One thing Mars did have was a much denser atmosphere in its past, which is where we began this discussion. Interesting enough, the Frass Meteorite lava that is 49 million years old appears to have been in a denser atmosphere than does the lava made only 13 million years ago. The older lava has much smaller vesicles and was found next to an apparently blind flying insect. I don't know it there is enough atmosphere on Mars now to support flying insects, but at some point in the not too distant past, Mars did support enough atmosphere to support flight.

All during its early history, while Mars' core was still molten, the core generated a magnetic field.
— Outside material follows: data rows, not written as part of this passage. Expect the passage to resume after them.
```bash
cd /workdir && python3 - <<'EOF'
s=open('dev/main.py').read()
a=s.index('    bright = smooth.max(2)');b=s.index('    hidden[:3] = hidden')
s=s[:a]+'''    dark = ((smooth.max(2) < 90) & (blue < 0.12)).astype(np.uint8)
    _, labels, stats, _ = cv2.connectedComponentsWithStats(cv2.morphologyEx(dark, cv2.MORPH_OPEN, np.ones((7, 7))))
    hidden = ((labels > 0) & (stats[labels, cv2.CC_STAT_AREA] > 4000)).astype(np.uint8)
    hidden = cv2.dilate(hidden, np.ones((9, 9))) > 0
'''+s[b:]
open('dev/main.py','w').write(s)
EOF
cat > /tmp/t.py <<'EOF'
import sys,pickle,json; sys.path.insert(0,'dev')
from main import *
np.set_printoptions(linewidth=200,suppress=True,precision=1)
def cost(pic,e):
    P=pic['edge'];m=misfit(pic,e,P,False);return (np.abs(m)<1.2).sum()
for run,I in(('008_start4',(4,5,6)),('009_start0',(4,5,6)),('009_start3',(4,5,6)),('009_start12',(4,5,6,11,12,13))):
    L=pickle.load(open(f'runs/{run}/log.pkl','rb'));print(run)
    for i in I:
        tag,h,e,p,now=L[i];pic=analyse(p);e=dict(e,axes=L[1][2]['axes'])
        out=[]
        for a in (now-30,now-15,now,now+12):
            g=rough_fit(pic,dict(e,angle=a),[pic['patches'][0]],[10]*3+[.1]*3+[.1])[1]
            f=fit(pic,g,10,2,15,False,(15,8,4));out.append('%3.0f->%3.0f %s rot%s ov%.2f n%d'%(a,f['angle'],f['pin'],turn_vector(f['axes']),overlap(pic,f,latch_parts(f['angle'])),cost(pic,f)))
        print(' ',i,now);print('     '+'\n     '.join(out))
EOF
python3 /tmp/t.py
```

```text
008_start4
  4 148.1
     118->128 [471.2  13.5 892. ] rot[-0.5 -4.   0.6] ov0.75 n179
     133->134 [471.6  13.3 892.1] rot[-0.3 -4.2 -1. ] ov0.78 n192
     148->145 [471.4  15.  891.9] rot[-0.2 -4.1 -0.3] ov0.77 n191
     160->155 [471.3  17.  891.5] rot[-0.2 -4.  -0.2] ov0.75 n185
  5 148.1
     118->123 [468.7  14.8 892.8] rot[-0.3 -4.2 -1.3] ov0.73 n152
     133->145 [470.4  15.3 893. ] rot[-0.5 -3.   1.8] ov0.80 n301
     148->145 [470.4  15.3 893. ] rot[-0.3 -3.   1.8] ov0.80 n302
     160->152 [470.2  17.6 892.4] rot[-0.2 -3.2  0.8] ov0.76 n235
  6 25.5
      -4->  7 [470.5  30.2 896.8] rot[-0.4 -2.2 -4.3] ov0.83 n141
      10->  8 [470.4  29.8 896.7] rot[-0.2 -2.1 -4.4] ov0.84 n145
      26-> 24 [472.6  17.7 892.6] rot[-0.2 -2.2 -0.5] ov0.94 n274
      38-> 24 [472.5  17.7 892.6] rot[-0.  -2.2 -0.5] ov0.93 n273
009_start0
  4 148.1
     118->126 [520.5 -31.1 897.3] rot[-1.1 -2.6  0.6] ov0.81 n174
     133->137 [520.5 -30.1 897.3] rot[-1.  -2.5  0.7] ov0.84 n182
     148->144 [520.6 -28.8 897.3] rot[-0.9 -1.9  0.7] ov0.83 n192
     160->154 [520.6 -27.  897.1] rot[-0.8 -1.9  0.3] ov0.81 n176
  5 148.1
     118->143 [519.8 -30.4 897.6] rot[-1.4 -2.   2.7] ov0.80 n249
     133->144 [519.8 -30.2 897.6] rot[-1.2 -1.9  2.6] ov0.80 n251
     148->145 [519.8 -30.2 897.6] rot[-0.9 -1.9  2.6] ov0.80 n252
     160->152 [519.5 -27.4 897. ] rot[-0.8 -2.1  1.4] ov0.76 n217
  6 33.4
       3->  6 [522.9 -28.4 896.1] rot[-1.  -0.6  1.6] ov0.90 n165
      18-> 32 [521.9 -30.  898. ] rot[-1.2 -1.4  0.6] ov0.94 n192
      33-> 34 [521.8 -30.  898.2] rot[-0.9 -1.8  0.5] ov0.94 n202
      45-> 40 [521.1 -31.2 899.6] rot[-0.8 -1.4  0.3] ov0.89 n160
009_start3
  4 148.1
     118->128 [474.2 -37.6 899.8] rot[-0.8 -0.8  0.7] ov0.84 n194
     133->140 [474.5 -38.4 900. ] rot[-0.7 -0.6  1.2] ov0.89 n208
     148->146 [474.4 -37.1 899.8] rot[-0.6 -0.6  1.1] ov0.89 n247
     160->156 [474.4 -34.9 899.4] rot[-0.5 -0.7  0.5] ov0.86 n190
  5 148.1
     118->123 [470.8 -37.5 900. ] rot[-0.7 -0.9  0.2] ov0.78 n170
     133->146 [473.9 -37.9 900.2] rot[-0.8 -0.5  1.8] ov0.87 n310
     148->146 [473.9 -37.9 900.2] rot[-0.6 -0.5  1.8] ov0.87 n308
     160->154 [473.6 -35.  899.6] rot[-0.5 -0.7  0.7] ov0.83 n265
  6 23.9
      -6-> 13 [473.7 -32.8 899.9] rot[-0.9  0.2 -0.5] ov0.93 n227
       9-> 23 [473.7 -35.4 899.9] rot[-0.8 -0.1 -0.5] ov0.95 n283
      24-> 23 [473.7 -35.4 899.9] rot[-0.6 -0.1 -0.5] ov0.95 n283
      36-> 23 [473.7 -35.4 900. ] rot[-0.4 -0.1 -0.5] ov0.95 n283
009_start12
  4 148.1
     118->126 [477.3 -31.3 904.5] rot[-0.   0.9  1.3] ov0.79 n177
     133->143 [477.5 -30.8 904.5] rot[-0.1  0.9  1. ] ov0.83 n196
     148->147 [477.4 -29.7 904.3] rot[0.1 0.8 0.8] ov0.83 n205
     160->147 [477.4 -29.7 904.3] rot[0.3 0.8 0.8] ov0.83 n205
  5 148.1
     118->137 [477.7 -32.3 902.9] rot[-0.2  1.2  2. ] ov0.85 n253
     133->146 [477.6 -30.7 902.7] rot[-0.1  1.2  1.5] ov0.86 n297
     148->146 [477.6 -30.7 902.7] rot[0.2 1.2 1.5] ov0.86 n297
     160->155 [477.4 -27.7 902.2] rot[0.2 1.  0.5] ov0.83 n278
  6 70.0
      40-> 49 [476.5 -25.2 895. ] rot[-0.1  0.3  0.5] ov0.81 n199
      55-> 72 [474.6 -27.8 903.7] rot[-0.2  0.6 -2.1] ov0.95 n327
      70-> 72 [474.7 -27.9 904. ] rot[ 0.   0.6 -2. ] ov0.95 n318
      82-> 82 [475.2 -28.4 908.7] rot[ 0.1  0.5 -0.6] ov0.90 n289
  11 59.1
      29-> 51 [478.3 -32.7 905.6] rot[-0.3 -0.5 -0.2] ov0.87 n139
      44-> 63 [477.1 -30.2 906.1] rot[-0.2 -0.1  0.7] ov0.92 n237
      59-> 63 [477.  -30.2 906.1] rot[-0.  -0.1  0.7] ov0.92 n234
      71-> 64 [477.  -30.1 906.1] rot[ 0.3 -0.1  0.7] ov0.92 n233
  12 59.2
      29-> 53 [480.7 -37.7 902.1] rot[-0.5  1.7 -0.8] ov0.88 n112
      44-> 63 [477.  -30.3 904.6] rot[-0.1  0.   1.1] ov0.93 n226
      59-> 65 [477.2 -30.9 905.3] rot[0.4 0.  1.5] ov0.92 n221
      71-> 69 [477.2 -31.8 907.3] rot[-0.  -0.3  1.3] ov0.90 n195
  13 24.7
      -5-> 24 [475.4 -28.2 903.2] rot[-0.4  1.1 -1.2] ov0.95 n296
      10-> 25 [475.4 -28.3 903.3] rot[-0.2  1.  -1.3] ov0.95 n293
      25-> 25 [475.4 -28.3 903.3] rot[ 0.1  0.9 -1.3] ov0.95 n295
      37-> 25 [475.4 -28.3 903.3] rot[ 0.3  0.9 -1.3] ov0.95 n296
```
Maybe not as stable and as consistent and well organized as the earth's magnetic field, but it did generate one nonetheless. Mars still has a small active core. Although Mars no longer has a planetary magnetic field, it does have several smaller local magnetic fields. The Frass Meteorite must have been in one of these local fields when it was created, as it is slighted magnetic. The biggest problem for Mars' atmosphere seems to be it was a short- lived magnetic field that disappeared as the core froze. While the electric dynamo is up and running in the core and generating any magnetic field at all, the atmosphere benefits by being shielded from the solar wind by the presence of the magnetic field. Since Mars is farther from the sun than the earth, Mars needs less magnetic flux present to deflect the solar wind around its side facing the sun. You see, it is the solar wind that works to erode a planet's atmosphere, literally blowing it away bit by bit across the eons in its movement through space. If there are no mechanisms at work to replenish such atmospheric losses (Again, I think the volcanic systems were able to regenerate the atmosphere for much of the planets history and the Frass Meteorite indicates that there may have been an atmosphere as little as 49 million years ago) , a couple of billion years can give an atmosphere a good working over, and rub it out until virtually nothing is left. ( Except of course for the rare Helium -3 desperately clinging to the otherwise inert rocks which absorbed the same solar wind impacting the earth's moon ! )

And earth has seen heating of a sufficiently gradual and usually moderate nature, over such a long time period, that life itself was able to emerge. Having retained water and atmosphere and heat and chemical balance in stability, life formed and remains on the only home we absolutely know for life. I think these same forces acted on Mars. But Mars has almost run its course as an "active" planet and is in its final dying stages.